Minimal examples to test

For arithmetic precedence:

wist
2 + 3 * 4

Expected result:

text
14

For grouping:

wist
(2 + 3) * 4

Expected result:

text
20

For variables:

wist
let x = 5
x = x + 1
x

Expected result:

text
6

For loops:

wist
let sum = 0
let i = 1

while i <= 5 (
    sum = sum + i
    i = i + 1
)

sum

Expected result:

text
15

Also test the parenthesized form if both variants are intended to remain valid:

wist
while (i <= 5) (
    sum = sum + i
    i = i + 1
)

These examples are useful because they exercise interaction between parser extensions, not only one isolated token.

Syntax ownership rule

Syntax must be owned by the lexer/parser/AST path.

Do not add behavior like this:

text
raw source contains "some keyword"
  -> bypass parser
  -> create semantics manually

That kind of shortcut breaks dialect composition and makes feature ownership unclear.

Dependency awareness

Parser extensions often depend on other modules:

  • variable syntax needs identifiers;
  • loops usually need variables and comparisons to be useful;
  • conditional expressions need equality or comparison modules depending on the condition;
  • function calls need both call syntax and a runtime call target surface.
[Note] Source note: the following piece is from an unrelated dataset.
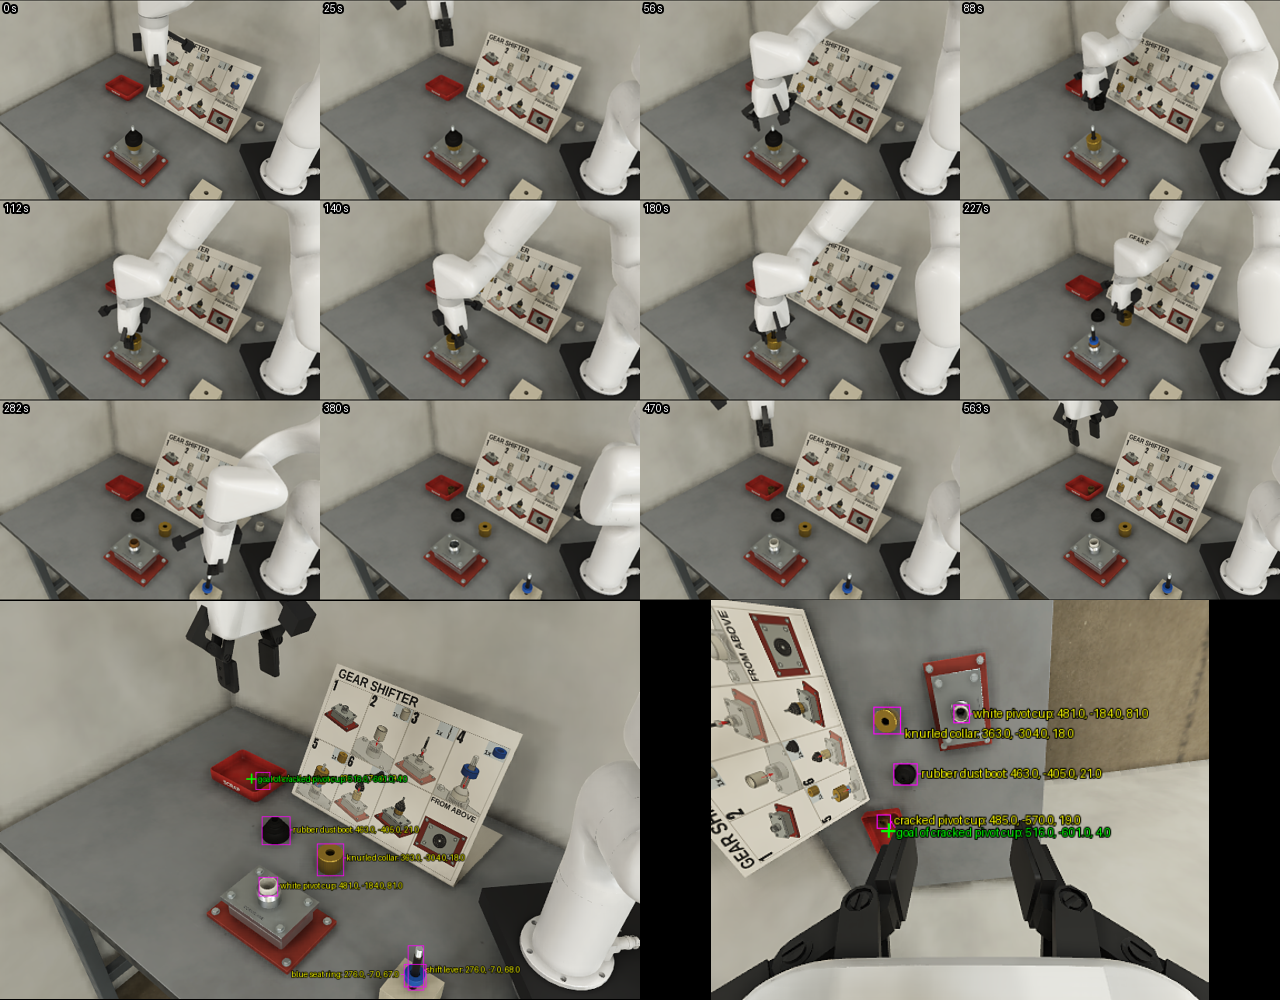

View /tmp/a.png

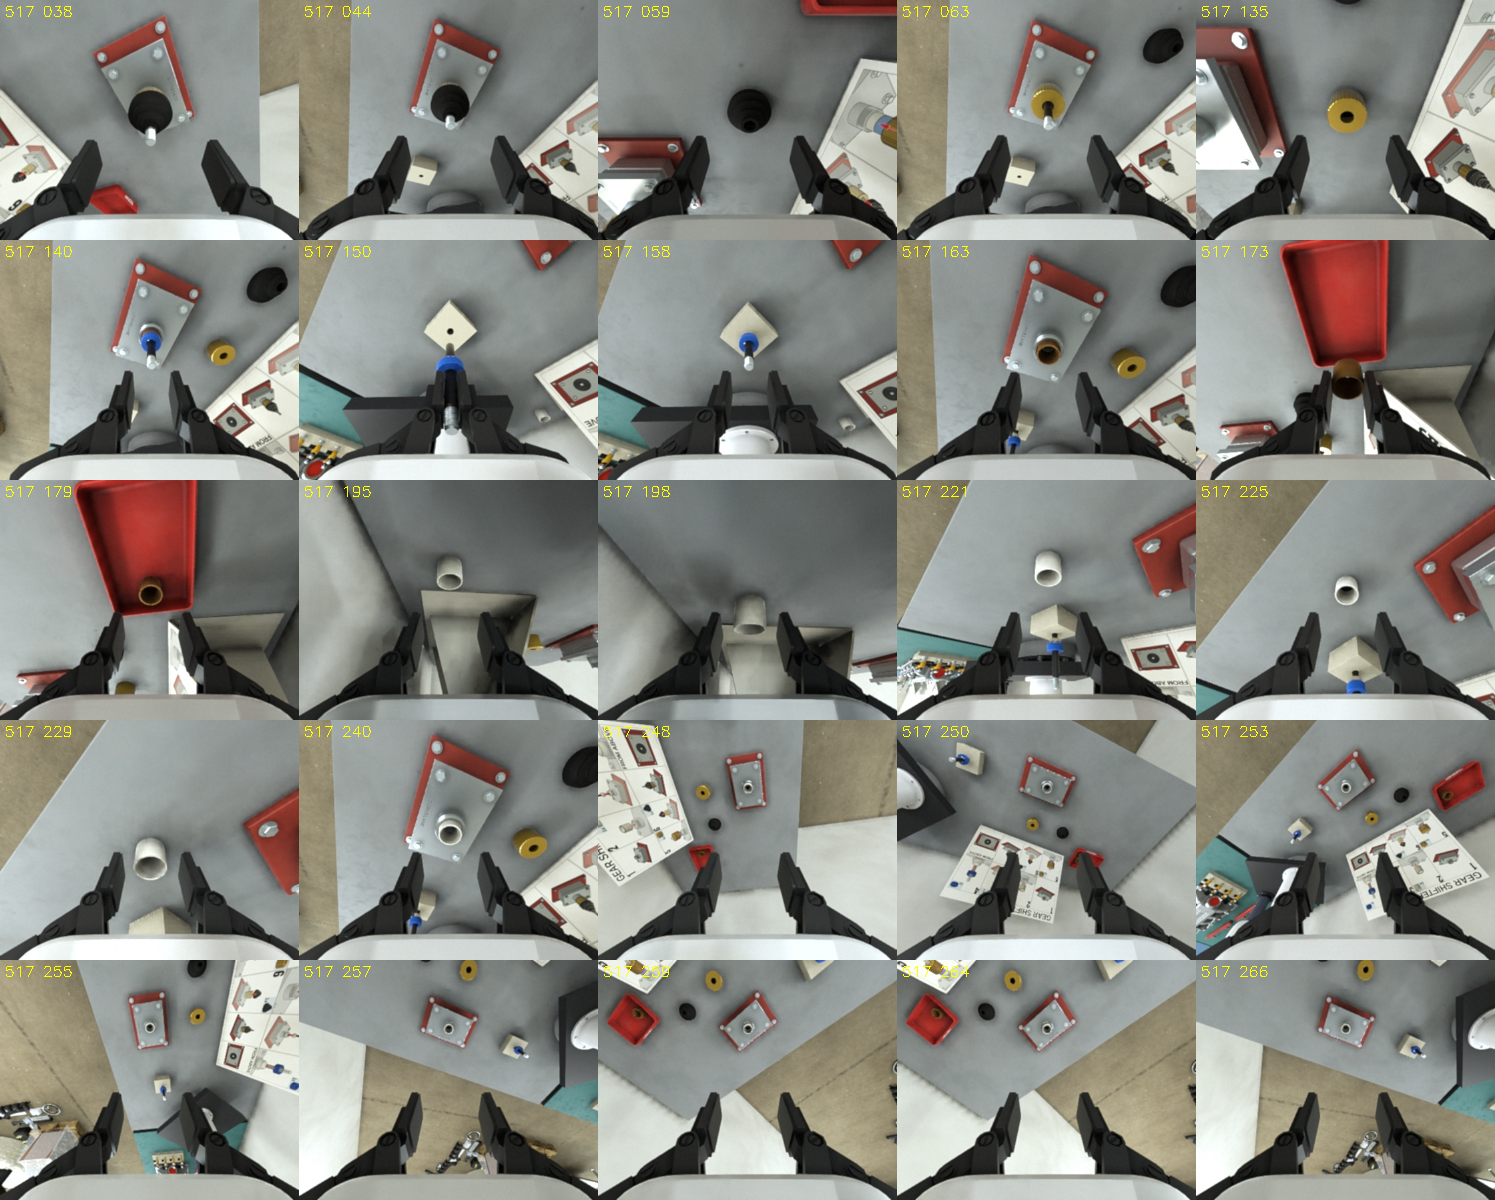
Document these dependencies in the feature page or module reference. Also test that the feature is unavailable when the owning module is omitted.

What to test

A parser extension should have tests for:

  • the smallest valid syntax;
  • a realistic multi-line example;
  • malformed syntax;
  • precedence or priority conflicts;
  • grouped syntax;
  • optional grouping variants when the parser accepts more than one form;
  • disabled dialect behavior;
  • compiler/interpreter parity when the feature has runtime semantics.

Common mistakes

  • Treating parser priority as a random number.
  • Adding node creators without negative tests.
  • Letting a node creator mutate unrelated ancestor nodes.
  • Recovering missing AST structure later during bytecode generation.
  • Making a generic parser layer aware of concrete module syntax.

Next

Continue with AST Nodes.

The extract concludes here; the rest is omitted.